Вернулась Эллен Сато, она подкрасилась, но Майло заметил, что женщина плакала.

— Ну, как дела? — вымученно улыбнувшись, спросила она. Швинн быстро вскочил на ноги и встал перед ней, всем своим видом показывая, как ему нравятся порядки в школе.

— Прекрасно, леди, — злобно улыбнувшись и помахивая в воздухе списком из восемнадцати имен, заявил он. — А теперь представьте-ка нас этим милым леди.

Чтобы найти Мелинду из списка, понадобилось еще сорок минут. Двенадцать Мелинд оказались в школе и по очереди входили в комнату с невероятно скучающим видом. Только две из них слышали о Джейни Инголлс, ни одна не сказала, что дружит с ней или знает ее подруг, и, похоже, все говорили правду.

Никто не спросил, почему их вызвали для разговора с полицейскими. Словно присутствие копов в школе никого не удивляло. Или им ни до чего не было дела.

В результате удалось выяснить только одно: Джейни не слишком популярна в школе. Девушка, которая сказала хоть что-то существенное, стояла последней в очереди к Майло. Не так чтобы настоящая блондинка, да и не слишком соблазнительная. Мелинда Кантор.

— Ах, эта. Она ведь наркоманка, так?

— Правда? — переспросил он.

Девушка пожала плечами. У нее было удлиненное хорошенькое лицо, немного лошадиное. Двухдюймовые ногти сверкали ярко-голубым лаком, никакого лифчика.

— А она общается с другими наркоманами? — спросил Майло.

— Нет, она не любит больших компаний. Джейни — наркоманка-одиночка.

— Наркоманка-одиночка?

— Точно.

— А это что значит?

Девушка посмотрела на него так, словно хотела спросить: Ты что, полный тупица или еще только учишься?

— Она сбежала из дома или еще чего-нибудь вроде того?

— Еще чего-нибудь.

— Ну, — сказала Мелинда Кантор, — может, она на бульваре.

— На Голливудском бульваре?

Прозвучавший смешок без слов сказал ему, что он задал еще один дурацкий вопрос. Майло понял, что совсем упал в глазах девушки.

— На бульваре, куда отправляются наркоманы-одиночки. Теперь Мелинда Кантор смотрела на него так, будто у него вообще нет ни одной извилины.

— Я всего лишь предположила. Что она сделала?

— Возможно, ничего.

— Да уж, — заявила девушка. — Странно.

— Что странно?

— Обычно парни, которые занимаются наркотиками, бывают молодыми и симпатичными.

Эллен Сато сумела добыть адреса и номера телефонов шести девушек, которые не пришли в этот день в школу, и Майло со Швинном остаток дня провели, навещая их на дому.
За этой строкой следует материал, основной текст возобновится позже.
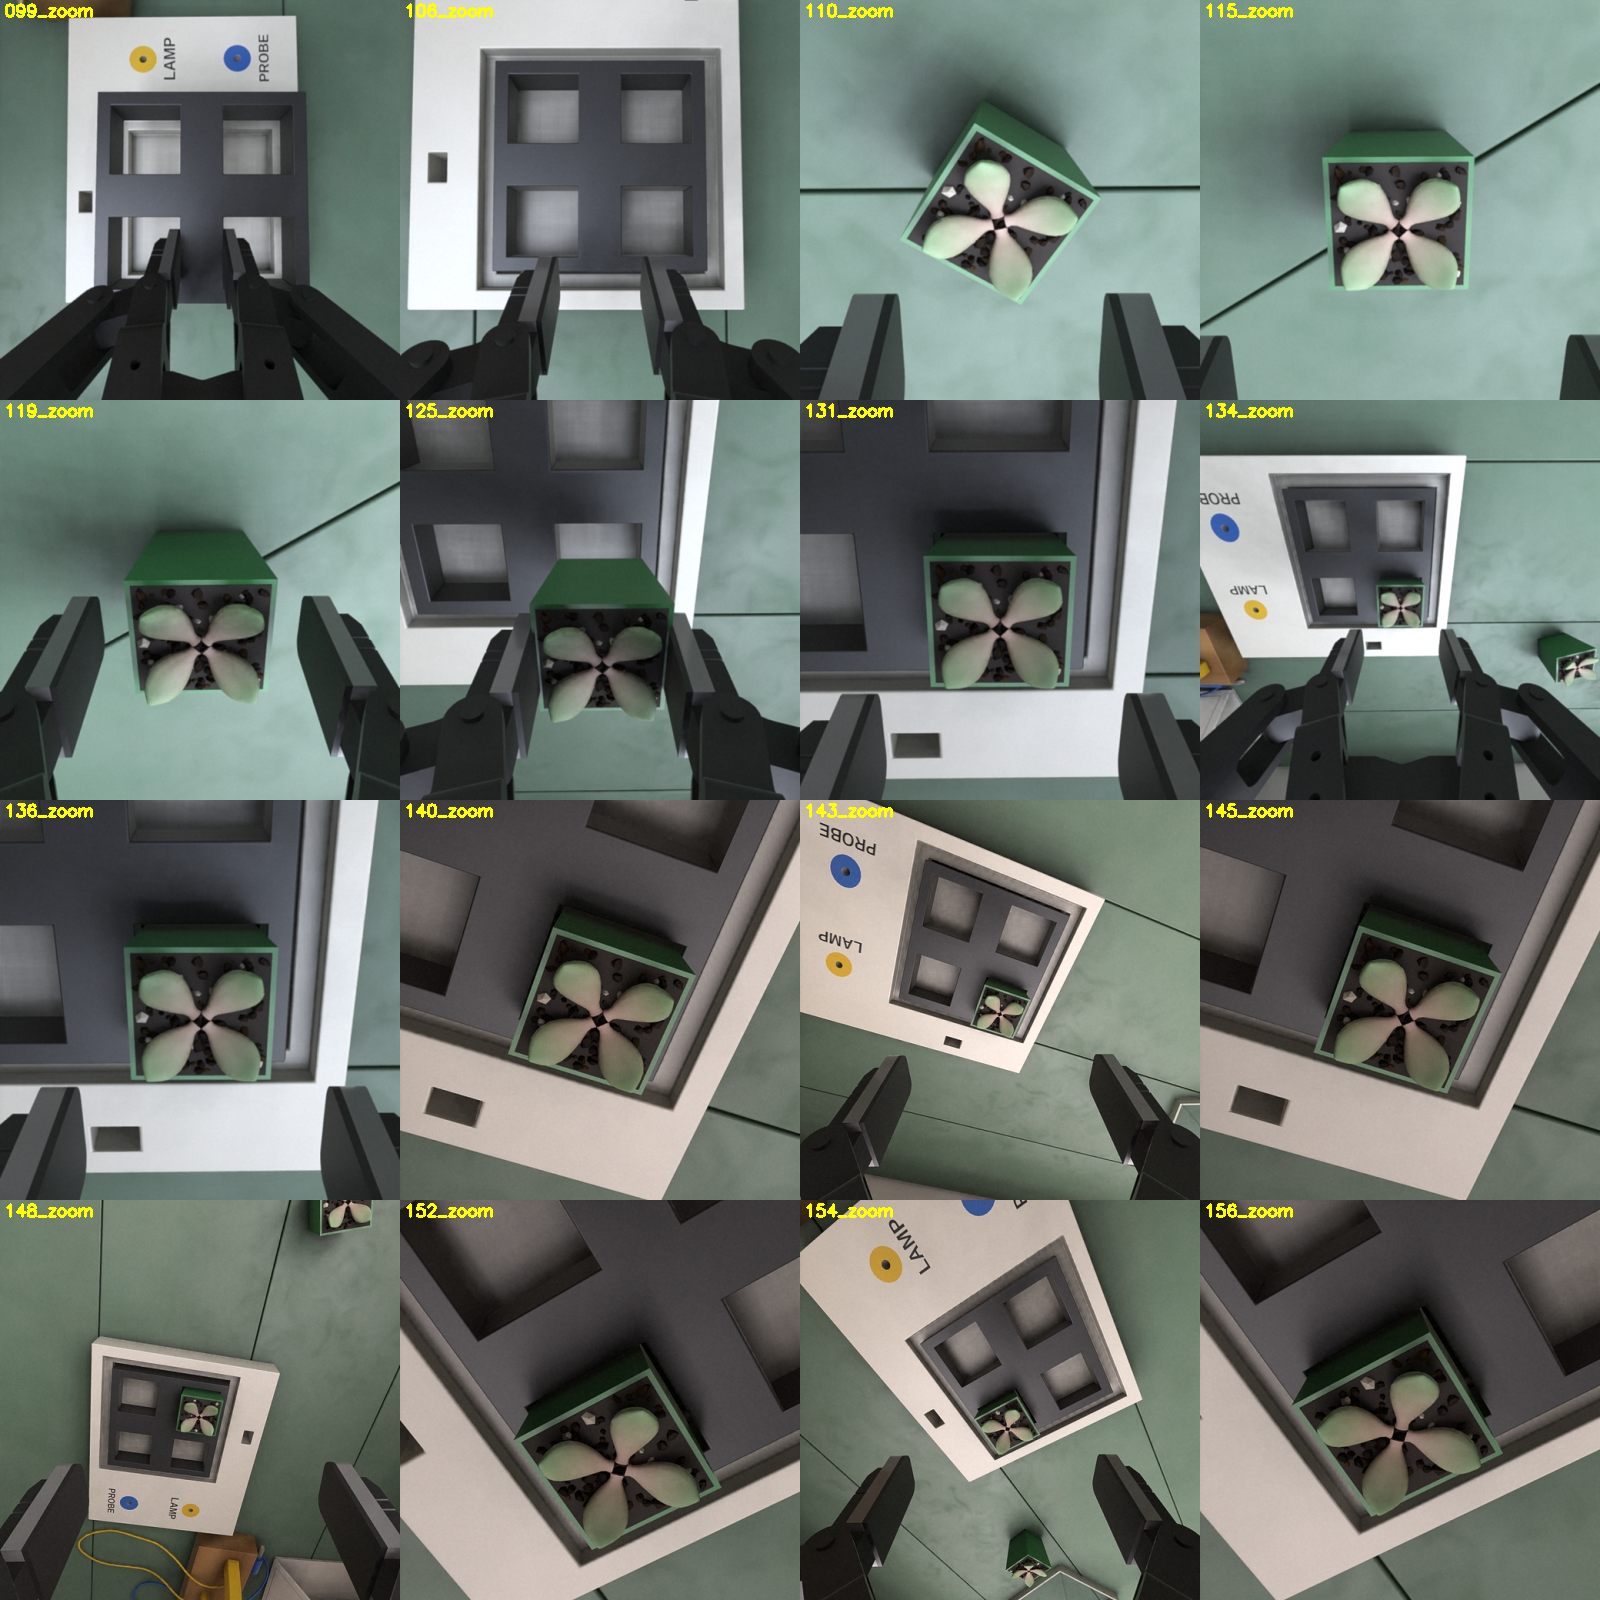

Первые четыре девушки жили в маленьких, но аккуратных домиках на одну семью на границе Голливуда и Лос-Фелиз. Выяснилось, что они больны. Мелинда Адаме, Мелинда Гринберг и Мелинда Джордан лежали в постели с простудой. Мелинда Холмейстер — с приступом астмы. Все четыре матери оказались дома, все были напуганы визитом полицейских, но разрешили поговорить с дочерьми. Предыдущее поколение продолжало уважать — или бояться — представителей власти.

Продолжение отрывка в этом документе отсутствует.